If we all just choose #3 we will have nothing, and if we choose #2 we will probably have serious, horrible losses but we will also have gains. Our species simply is not going to be what we both wish it was, we are going to be fighting ourselves forever so we need to change mindset that we can “fix” things. You can’t fix the nightmare of greed and capital and genocide any more than you can “fix” having to do your laundry. It is forever.
So understanding that our overnight success is probably a childlike fantasy akin to the right’s obsession with the Rapture or race-wars or whatever, would you be able to sit through that city council meeting on fund distribution without clawing at your desk and looking out the window? Because that’s where we need to get to and we need to get there in a hurry because that proceduralism that we all hate is a necessary evil, because those comptrollers are going to be the ones who will find fraud first, and that fraud is what is holding up all the corruption above it. We need engagement and actual passion, and if New York can do it and elect an actual passionate leader who wants better outcomes, we can do it anywhere but it takes effort towards boring, small steps forward.
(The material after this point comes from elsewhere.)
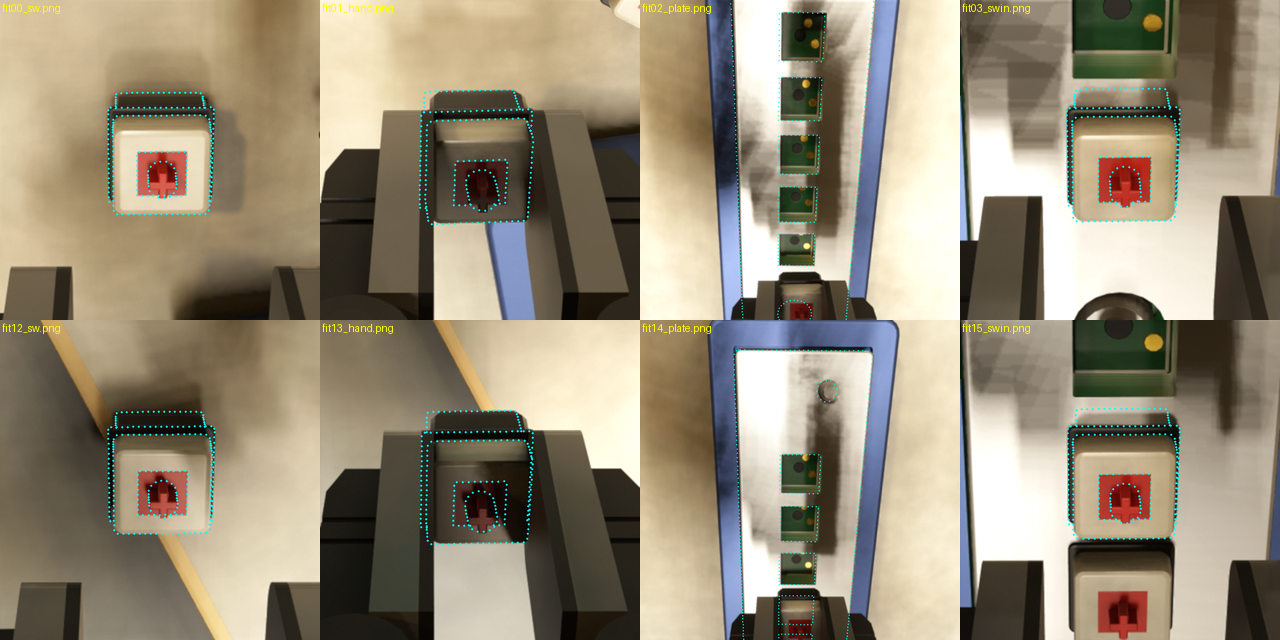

Oh come on. There are countless options you’re just ignoring between sitting through a city council meeting and a protracted people’s war. I even gave you examples of how progressive politics was advanced in the past. If you don’t want to learn the lessons of history then why should anyone listen to do? Are you actually that allergic to any sort of politics that inspires and mobilizes people? You can call anyone who wants to do more than sit in a city budget meeting a “tankie” and then pat yourself on the back all day, it won’t make your argument any less wrong. I mean seriously, the last meaningfully economic progressive policy was the creation of Medicare and Medicaid which happened in the 60’s and yet you’re acting like the decline started in the 2010s. But yeah sure, progressivism was doing so well during the Reagan and Bush eras. Lol
I can’t spell it out across such a fine-tooth list of qualifiers to appease your specific vision of what you want to see happen, but whatever it is, it doesn’t succeed without actual effort towards the less-flashy, more nuanced and balanced direction for policy and representation. My examples were broad-speaking and not literal and… now i’m done, this is just going to get pedantic and derailed about nine-million specifics and examples and counter-examples of this and that, and I have community to build. Have a good one.